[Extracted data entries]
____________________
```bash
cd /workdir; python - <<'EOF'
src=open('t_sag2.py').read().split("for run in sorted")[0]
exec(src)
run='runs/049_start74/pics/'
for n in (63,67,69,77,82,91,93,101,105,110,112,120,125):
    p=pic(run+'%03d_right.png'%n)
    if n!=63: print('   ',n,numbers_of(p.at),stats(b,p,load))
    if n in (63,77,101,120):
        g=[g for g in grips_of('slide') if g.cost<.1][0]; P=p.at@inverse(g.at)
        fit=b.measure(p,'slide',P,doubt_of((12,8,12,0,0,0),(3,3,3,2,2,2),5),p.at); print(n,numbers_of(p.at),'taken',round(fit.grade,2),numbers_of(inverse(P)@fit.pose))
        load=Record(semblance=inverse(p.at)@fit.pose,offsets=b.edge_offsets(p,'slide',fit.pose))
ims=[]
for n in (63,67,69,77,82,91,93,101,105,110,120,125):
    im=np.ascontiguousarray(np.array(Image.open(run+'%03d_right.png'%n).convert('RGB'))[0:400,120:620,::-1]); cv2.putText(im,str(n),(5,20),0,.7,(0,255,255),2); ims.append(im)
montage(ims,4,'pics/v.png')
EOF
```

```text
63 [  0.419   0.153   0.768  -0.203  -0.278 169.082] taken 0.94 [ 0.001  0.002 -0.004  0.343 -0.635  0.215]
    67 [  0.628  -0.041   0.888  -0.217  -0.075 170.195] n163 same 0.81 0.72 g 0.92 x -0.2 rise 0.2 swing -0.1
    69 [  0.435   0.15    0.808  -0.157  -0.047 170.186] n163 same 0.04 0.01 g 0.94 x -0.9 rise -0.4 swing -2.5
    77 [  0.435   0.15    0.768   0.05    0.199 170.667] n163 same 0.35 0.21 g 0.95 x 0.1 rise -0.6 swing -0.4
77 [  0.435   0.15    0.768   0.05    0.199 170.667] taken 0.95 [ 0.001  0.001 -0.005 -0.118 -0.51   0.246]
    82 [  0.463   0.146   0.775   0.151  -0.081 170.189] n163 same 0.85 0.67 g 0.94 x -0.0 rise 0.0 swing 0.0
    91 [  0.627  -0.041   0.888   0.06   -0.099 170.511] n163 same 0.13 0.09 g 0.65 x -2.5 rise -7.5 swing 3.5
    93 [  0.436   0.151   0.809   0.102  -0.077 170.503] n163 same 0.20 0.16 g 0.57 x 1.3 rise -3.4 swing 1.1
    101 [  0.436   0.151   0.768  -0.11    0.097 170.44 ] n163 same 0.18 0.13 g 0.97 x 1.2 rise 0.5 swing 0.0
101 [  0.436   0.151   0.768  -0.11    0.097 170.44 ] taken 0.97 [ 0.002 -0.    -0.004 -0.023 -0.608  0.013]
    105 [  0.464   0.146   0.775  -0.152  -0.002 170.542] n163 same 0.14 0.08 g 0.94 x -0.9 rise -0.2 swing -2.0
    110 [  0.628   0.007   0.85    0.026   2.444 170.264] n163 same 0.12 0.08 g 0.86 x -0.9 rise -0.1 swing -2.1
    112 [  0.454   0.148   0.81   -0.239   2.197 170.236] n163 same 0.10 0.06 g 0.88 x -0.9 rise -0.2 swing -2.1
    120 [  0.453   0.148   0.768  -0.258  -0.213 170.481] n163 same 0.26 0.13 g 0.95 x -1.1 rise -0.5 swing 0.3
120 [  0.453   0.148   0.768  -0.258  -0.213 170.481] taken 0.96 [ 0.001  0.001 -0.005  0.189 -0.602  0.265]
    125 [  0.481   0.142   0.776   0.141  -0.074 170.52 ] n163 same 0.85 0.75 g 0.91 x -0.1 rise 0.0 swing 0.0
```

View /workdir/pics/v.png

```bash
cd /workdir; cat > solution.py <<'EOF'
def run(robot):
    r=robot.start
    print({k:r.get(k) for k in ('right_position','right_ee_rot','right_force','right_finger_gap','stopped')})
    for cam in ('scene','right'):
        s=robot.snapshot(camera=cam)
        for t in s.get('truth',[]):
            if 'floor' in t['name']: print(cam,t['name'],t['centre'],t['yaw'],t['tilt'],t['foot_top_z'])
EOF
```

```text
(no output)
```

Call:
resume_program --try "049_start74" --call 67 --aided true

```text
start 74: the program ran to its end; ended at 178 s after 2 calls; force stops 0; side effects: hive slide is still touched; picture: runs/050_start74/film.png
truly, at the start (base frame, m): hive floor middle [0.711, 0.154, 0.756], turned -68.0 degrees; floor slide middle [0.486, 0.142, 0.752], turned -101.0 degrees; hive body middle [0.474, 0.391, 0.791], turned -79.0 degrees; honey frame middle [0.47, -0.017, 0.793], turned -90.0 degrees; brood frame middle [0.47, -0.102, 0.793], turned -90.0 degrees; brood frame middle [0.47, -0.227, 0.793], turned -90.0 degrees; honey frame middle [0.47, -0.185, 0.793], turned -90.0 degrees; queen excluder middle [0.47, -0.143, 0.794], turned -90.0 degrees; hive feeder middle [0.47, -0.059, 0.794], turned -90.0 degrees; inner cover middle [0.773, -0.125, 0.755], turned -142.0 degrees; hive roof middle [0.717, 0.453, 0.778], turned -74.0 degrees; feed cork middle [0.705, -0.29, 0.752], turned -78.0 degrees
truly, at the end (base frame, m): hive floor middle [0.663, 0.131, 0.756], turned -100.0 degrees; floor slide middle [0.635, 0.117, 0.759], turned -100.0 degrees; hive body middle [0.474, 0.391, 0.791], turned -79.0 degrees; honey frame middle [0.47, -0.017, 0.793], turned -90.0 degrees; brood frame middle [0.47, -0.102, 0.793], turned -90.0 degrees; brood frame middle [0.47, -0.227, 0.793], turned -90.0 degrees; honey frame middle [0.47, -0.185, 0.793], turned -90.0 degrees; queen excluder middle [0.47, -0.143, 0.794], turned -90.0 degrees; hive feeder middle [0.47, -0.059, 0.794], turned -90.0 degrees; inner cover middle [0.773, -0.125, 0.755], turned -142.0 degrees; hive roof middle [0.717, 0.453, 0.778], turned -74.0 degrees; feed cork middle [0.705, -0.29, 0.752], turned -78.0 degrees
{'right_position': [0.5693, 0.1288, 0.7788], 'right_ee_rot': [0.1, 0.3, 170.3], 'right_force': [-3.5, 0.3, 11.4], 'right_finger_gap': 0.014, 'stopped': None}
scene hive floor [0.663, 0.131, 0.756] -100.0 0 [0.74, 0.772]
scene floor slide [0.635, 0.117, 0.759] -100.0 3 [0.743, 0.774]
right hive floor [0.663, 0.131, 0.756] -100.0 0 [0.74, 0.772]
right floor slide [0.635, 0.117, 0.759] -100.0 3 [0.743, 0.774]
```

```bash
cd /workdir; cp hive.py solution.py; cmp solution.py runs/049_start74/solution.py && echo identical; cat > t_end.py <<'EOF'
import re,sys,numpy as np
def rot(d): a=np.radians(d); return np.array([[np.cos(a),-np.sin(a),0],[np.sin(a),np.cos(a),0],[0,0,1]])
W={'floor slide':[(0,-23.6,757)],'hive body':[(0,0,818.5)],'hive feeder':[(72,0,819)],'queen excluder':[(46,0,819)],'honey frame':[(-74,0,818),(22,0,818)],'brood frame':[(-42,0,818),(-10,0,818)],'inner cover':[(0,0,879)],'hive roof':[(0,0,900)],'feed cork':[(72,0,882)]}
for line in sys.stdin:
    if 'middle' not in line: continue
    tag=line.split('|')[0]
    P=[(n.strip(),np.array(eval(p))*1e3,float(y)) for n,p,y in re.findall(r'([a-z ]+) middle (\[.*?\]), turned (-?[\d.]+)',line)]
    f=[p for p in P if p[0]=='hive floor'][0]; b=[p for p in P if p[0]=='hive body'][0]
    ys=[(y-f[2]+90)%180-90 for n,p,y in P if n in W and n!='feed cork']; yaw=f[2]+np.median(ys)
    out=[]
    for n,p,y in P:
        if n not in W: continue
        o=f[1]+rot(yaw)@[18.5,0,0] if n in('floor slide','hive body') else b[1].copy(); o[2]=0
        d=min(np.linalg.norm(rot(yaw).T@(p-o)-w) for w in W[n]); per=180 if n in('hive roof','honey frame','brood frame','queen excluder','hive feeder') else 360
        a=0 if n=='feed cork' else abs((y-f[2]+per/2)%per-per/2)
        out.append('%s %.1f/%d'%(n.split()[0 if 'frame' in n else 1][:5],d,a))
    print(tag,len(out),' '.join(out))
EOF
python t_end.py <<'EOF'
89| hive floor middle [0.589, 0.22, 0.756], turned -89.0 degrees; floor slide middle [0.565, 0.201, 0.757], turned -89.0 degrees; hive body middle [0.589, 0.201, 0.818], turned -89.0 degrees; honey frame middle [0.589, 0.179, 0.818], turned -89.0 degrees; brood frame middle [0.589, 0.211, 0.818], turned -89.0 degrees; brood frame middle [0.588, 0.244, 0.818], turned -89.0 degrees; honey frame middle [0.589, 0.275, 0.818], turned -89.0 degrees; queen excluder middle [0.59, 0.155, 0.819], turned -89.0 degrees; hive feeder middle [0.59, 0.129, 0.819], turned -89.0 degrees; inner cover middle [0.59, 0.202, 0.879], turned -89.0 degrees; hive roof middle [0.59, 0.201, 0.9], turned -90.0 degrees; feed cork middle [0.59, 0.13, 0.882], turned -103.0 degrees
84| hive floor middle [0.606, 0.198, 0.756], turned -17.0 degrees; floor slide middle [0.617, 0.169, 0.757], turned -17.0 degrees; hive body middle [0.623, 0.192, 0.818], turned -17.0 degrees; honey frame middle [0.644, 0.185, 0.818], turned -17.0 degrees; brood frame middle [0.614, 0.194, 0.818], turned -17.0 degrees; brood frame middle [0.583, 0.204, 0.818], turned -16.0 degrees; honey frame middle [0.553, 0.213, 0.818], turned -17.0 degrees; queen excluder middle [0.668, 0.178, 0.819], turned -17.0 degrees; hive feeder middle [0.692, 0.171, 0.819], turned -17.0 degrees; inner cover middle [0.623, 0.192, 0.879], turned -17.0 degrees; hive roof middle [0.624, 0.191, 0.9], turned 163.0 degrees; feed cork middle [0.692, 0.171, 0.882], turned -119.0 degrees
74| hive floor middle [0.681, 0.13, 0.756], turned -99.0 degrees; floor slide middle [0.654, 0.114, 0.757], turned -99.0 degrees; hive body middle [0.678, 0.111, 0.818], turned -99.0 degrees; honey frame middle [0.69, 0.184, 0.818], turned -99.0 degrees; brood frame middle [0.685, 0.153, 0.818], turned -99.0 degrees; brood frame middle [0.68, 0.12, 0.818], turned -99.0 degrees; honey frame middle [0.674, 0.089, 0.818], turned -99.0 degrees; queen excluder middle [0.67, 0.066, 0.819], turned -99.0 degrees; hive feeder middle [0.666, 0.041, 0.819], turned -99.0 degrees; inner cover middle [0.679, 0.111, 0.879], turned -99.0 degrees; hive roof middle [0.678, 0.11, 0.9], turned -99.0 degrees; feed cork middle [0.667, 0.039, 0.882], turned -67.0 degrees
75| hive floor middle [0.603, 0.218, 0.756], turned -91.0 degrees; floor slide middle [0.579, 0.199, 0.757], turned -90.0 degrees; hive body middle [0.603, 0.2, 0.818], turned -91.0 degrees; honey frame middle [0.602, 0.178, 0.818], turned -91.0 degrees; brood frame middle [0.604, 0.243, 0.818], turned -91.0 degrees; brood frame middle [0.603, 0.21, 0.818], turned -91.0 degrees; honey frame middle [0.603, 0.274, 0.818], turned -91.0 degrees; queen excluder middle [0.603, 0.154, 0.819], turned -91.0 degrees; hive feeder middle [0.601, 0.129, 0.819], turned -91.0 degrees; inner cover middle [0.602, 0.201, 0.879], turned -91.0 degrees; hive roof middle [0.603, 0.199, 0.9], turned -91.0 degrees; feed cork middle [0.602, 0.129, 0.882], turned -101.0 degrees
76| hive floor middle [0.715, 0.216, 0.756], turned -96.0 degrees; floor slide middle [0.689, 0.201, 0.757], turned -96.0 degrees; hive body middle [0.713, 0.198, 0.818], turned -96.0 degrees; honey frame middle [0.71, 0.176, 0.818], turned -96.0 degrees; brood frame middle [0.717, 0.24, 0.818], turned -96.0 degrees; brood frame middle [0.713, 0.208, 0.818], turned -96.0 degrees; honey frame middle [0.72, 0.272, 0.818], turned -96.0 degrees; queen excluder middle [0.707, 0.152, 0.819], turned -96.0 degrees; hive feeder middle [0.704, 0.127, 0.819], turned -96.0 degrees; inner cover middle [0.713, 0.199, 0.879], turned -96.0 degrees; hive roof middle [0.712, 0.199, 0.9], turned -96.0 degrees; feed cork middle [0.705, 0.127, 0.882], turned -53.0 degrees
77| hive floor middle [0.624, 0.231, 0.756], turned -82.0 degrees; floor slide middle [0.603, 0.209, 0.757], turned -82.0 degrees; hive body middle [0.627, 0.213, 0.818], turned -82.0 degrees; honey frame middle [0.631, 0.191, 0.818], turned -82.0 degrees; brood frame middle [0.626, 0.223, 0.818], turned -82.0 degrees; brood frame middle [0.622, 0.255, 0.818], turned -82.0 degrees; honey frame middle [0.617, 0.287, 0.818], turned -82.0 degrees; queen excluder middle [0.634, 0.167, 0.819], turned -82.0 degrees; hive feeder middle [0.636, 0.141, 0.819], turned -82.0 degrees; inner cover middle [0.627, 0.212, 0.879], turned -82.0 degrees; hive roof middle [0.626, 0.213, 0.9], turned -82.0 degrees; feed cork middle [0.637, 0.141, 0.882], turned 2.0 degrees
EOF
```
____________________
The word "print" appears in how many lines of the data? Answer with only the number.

5